Oxfam International Executive Director Winnie Byanyima says she is “honored” at her appointment by United Nations Secretary-General Ban Ki-Moon to the first-ever High-Level Panel on Women’s Economic Empowerment.
The Panel seeks to “mobilize concrete actions aimed at closing economic gender gaps that persist around the world”. It will provide guidance to implement the 2030 Agenda for Sustainable Development to improve economic outcomes for women and promote women’s leadership in driving sustainable and inclusive, environmentally sensitive economic growth.
The panel will be co-chaired by the President of Costa Rica, Luis Guillermo Solis, and the CEO of IKEA Switzerland, Simona Scarpaleggia. Oxfam welcomes the leadership shown by UN Women, the UK Government and the World Bank in convening the panel.
Winnie Byanyima said: “I am honored to serve on this ground-breaking panel and to bring Oxfam’s vision and leadership on economic development and gender equality to the fore.
“Just over 20 years ago in Beijing I was involved in setting the global agenda on gender equality and women’s empowerment. More recently, the Sustainable Development Goals have women’s rights at the heart of development issues. Our ambition for gender equality is crystal clear – we now must work to achieve it.
“I am determined that the UN High-Level Panel will lead the charge towards women’s economic empowerment. It is time that the concerns of women living in poverty around the world are taken into real account. The power of women’s rights movements particularly in the South has been, and must continue to be, the driving force for change.
“Women’s economic empowerment is not limited to decent employment and income for women. It requires removing barriers in the market and public institutions to redistribute women’s unpaid care, deliver women’s security and agency, recognizing that social norms primarily limit what is considered women’s work and their role in society.”
Oxfam works on women’s economic empowerment in over 40 countries on a range of multi-country programs.
These programs are predominately focused on achieving economic empowerment for rural women. Oxfam applies a ‘dual approach’ that seeks to both create better livelihood opportunities and remove the structural barriers that limit women’s economic choices and erode their rights.
Oxfam’s WE-Care program on unpaid care work is one example that illustrates our dual approach to economic and social development .This program supports women’s organizations to gain recognition of women’s unequal care work, demands their rights and co-creates new solutions with governments and the private sector on how to reduce and redistribute women’s unpaid care work.
Our influencing work with public and private actors seeks to challenge the structural barriers to women’s economic inequality. This includes engaging a number of global food companies and governments to recognize women farmers’ investment needs, including the structural barriers they face.

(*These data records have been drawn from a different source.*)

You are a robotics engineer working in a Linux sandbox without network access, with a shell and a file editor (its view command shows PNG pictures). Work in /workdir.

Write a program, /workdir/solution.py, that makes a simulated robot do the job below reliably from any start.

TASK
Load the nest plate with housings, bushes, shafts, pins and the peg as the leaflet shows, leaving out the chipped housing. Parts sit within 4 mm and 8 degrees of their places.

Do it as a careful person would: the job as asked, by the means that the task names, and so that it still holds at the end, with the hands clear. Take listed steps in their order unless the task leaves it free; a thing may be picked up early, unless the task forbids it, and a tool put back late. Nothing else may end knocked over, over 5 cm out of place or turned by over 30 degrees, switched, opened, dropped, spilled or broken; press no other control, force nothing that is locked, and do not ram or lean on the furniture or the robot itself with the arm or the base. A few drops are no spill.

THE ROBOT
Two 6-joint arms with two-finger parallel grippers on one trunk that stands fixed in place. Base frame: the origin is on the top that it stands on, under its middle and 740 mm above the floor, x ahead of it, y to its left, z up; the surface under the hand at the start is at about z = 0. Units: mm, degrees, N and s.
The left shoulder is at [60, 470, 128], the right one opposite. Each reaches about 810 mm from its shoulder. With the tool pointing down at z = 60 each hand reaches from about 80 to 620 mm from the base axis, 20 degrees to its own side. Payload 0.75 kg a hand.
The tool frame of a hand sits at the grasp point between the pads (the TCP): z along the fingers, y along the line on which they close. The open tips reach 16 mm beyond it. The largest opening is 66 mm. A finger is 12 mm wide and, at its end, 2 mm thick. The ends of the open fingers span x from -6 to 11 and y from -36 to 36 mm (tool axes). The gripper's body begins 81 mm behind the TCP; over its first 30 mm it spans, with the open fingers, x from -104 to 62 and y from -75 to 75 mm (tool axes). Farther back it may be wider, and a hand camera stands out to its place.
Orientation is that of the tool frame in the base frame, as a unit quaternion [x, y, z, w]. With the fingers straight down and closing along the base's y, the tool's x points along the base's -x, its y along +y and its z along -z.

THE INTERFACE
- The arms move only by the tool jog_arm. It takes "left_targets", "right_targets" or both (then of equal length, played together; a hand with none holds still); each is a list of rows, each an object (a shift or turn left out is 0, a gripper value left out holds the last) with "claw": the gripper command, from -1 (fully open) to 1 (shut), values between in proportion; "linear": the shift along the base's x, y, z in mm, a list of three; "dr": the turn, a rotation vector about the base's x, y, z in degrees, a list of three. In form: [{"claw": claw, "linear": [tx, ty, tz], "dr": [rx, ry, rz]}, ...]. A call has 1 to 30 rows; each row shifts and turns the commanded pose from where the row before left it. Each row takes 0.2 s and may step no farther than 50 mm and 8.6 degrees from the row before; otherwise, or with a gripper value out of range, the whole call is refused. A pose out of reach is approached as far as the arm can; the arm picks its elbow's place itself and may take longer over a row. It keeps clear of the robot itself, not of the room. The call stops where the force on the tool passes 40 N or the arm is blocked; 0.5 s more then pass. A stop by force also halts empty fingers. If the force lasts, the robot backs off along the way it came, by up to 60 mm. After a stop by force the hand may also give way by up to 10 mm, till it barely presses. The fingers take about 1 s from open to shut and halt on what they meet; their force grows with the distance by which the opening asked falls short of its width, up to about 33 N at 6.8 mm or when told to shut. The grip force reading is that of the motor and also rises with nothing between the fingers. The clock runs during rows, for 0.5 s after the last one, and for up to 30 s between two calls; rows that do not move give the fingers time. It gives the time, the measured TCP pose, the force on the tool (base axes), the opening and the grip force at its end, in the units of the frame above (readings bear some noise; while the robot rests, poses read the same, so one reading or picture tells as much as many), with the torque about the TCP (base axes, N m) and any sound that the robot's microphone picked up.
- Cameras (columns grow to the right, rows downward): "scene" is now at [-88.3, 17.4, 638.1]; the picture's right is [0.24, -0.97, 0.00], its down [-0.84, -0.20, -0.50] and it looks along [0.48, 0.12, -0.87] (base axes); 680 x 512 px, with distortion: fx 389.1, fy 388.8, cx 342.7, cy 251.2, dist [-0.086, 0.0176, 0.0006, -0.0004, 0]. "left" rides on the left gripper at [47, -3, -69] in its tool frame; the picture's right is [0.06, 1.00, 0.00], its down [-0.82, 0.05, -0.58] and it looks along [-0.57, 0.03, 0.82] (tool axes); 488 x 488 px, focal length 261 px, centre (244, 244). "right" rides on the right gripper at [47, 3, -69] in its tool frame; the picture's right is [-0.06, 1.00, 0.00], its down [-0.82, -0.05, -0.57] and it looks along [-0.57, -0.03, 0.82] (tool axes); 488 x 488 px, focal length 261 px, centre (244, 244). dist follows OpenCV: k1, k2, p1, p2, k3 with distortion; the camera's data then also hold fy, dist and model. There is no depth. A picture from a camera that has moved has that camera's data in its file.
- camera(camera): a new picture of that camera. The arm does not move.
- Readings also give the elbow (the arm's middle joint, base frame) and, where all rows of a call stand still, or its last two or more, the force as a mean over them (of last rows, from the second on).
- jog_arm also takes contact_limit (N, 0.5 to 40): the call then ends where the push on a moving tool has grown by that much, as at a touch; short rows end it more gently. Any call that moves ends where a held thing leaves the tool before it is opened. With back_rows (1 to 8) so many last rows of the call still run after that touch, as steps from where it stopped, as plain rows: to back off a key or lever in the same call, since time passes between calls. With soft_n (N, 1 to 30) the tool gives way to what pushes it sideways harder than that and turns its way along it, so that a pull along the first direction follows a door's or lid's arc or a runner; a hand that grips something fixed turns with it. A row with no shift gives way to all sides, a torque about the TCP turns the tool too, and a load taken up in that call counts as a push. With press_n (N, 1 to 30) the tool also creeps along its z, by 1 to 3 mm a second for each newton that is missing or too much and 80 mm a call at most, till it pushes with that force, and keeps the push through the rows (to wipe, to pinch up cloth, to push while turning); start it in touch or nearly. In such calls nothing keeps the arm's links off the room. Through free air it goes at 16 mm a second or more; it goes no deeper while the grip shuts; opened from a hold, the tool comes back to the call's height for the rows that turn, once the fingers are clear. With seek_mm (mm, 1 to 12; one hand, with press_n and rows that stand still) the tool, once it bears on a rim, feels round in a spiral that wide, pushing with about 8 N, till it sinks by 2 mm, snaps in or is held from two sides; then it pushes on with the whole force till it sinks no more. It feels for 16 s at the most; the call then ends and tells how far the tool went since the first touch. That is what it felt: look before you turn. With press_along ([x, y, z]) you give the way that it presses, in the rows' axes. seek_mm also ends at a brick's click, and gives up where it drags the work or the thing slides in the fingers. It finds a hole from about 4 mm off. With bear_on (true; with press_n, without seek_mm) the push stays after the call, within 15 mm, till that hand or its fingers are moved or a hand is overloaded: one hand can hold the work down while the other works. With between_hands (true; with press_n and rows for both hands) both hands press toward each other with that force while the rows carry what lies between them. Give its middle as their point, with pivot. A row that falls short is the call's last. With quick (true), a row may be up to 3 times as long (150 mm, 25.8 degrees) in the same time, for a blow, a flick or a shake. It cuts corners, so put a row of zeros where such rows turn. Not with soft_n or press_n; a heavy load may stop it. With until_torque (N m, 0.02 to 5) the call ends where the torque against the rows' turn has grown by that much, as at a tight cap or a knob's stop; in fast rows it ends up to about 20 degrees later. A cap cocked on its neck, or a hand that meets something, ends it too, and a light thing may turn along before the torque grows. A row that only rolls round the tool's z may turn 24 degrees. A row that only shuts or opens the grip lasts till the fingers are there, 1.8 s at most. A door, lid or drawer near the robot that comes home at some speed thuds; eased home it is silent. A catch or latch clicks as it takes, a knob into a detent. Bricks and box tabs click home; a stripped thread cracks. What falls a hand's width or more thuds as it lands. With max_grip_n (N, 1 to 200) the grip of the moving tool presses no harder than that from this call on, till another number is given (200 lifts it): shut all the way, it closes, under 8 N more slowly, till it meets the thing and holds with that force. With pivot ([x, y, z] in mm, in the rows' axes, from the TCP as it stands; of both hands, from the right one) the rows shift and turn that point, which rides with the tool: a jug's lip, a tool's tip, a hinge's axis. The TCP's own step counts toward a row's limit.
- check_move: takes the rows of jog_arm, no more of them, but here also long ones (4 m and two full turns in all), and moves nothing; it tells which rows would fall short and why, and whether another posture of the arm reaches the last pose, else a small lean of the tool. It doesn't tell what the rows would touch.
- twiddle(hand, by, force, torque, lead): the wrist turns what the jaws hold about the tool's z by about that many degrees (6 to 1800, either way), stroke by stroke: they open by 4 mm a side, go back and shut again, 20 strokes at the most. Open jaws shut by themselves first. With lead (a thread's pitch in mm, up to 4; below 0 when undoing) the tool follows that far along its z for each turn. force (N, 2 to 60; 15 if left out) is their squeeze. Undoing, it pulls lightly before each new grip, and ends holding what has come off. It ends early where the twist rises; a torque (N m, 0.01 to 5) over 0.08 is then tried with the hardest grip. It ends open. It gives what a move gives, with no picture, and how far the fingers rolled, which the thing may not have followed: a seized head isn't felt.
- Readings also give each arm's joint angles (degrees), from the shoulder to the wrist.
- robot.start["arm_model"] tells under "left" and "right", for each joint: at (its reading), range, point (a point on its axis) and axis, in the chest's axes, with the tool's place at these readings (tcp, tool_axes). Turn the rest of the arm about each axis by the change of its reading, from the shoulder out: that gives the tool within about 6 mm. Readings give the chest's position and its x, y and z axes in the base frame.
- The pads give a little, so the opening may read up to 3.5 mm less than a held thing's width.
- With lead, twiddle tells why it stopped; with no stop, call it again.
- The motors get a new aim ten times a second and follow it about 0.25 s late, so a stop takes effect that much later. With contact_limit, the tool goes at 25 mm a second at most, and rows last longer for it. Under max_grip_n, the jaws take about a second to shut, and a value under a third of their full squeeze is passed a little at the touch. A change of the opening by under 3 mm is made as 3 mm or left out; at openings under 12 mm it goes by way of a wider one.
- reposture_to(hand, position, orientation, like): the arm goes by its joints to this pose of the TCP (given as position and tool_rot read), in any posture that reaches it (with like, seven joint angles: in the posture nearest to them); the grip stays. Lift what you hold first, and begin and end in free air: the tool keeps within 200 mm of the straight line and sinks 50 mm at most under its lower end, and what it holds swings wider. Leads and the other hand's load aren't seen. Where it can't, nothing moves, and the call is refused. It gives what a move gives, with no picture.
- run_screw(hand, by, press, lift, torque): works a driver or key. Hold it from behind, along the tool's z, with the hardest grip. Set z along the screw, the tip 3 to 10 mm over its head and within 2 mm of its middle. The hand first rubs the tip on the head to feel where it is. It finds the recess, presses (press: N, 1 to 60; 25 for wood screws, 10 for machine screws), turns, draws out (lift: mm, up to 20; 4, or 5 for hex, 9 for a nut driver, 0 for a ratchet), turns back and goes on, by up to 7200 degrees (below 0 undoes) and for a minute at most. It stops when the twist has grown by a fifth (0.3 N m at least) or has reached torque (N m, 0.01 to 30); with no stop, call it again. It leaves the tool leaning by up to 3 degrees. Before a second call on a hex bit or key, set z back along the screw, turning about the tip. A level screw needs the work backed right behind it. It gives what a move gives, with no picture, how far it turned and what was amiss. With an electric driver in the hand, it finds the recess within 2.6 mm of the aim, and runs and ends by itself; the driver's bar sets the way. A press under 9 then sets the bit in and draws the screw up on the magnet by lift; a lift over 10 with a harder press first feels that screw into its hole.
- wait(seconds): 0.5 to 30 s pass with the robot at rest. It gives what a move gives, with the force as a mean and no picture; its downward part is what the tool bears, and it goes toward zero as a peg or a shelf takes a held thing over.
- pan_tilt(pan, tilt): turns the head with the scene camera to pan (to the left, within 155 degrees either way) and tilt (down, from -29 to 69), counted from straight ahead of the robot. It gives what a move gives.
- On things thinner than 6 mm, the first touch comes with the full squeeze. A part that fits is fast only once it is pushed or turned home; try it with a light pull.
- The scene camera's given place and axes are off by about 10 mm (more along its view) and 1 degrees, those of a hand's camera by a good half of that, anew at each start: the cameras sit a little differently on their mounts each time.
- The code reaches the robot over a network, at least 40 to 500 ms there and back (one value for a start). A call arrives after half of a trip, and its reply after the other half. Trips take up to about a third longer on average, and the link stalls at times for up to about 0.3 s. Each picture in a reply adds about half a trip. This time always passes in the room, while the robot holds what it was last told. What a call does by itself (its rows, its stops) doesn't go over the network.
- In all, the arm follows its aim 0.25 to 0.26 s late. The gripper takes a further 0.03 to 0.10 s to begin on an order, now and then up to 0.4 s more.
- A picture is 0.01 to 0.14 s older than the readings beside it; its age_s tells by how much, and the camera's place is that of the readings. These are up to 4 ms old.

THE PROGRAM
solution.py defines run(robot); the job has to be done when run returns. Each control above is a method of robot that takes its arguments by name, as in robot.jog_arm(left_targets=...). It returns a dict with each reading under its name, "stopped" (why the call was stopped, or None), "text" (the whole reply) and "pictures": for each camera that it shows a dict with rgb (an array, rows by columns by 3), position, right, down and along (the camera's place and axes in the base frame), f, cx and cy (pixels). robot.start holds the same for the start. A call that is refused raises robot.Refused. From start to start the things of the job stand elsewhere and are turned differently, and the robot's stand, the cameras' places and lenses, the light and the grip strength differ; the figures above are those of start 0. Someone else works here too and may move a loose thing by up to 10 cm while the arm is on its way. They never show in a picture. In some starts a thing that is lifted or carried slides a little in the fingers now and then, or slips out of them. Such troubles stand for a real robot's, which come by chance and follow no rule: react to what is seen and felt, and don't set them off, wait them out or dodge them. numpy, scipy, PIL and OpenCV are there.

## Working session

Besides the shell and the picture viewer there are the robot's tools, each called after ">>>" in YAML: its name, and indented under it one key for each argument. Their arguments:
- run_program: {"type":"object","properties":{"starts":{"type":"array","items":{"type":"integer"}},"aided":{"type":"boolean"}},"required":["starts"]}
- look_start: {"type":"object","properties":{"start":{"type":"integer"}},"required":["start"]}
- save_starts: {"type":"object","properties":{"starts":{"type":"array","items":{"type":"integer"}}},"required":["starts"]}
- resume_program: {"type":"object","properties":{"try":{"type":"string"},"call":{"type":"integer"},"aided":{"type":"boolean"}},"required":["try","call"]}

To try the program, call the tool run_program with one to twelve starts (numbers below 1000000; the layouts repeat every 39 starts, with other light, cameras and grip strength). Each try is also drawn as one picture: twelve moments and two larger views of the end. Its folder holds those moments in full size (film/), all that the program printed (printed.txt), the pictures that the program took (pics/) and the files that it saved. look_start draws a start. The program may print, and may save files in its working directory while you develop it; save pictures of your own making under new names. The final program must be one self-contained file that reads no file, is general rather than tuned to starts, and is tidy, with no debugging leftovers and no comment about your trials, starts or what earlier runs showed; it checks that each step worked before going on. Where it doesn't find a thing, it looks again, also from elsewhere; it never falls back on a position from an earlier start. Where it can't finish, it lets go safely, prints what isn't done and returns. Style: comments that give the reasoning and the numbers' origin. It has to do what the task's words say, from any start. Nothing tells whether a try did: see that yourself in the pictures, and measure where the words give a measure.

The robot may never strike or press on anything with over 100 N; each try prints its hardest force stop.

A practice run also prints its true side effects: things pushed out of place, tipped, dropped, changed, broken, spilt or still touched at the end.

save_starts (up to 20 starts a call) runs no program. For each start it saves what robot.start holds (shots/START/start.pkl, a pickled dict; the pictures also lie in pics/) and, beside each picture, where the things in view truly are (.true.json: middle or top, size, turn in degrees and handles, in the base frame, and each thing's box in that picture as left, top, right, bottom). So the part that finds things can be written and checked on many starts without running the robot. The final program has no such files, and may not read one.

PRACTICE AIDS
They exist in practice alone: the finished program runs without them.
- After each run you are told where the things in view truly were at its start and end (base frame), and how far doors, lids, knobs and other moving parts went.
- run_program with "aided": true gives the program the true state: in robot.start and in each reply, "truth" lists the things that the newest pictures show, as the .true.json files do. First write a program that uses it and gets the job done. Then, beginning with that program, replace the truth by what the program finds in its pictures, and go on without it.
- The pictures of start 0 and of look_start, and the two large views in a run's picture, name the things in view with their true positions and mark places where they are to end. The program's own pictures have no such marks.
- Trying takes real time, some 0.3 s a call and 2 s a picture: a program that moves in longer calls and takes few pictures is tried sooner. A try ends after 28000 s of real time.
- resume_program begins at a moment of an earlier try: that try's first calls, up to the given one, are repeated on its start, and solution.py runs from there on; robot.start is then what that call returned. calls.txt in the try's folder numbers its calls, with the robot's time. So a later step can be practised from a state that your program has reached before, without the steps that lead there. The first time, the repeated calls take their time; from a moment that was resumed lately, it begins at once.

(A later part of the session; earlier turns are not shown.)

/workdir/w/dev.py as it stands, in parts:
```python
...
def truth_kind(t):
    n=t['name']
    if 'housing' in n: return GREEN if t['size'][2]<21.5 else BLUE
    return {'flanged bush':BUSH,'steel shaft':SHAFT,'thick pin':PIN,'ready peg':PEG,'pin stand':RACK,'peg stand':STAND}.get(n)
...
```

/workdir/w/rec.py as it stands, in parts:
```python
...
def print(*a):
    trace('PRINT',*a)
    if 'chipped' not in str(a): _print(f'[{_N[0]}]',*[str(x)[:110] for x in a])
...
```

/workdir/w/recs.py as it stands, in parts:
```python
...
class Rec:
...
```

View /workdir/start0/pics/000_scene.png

Three years ago through our Behind the Brands campaign, Oxfam challenged the cocoa sector to take specific measures to strengthen the rights of women cocoa farmers. Within months, the sector listened and made significant commitments to address women’s empowerment at the farm level. And in 2014, DFID and Oxfam organized a roundtable with a range of organizations, discussing issues from women’s land rights in Kenya through to social norms that limit women farmers in Ethiopia, concluding on the step change in investment required.
Oxfam is also challenging the causes of extreme economic inequality, the negative effects of which harm women the most. Oxfam deploys a range of programs to enable women’s economic empowerment, as the context dictates.

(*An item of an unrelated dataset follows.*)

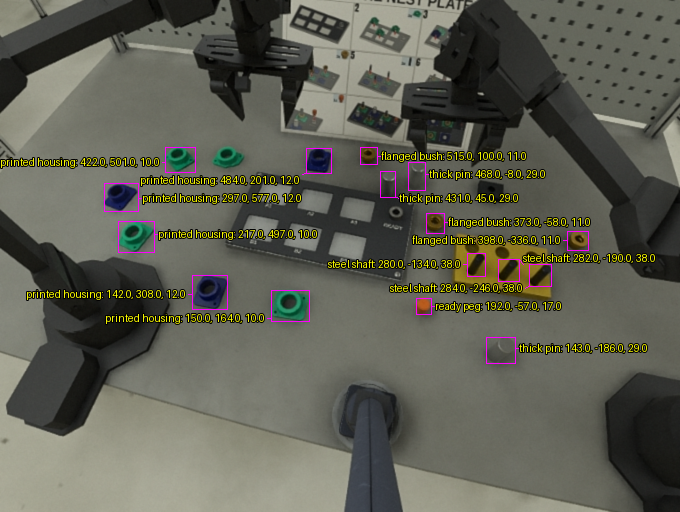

Winnie Byanyima is a leading figure on women’s rights. Prior to joining Oxfam International as Executive Director, Winnie was the Director of Gender and Development at the United Nations Development Program, and led the Directorate of Women, Gender and Development at the African Union Commission.
She served eleven years in the Ugandan Parliament, and led Uganda’s first parliamentary women’s caucus, championing ground-breaking gender equality provisions in the county’s 1995 post-conflict constitution. She has also helped to broker and support women’s participation in peace processes in Rwanda, South Africa, Burundi, Sudan and other countries emerging from conflict.
She founded the still-thriving civil society organization Forum for Women in Democracy (FOWODE). She serves as a member of the World Bank’s Advisory Council on Gender and Development, and as a Board Member of the International Centre for Research on Women.
In addition to her position on the UN High-Level Panel for Women’s Economic Empowerment, Winnie was also appointed by the UN Secretary-General to the UN High-Level Panel on Access to Medicines in 2015.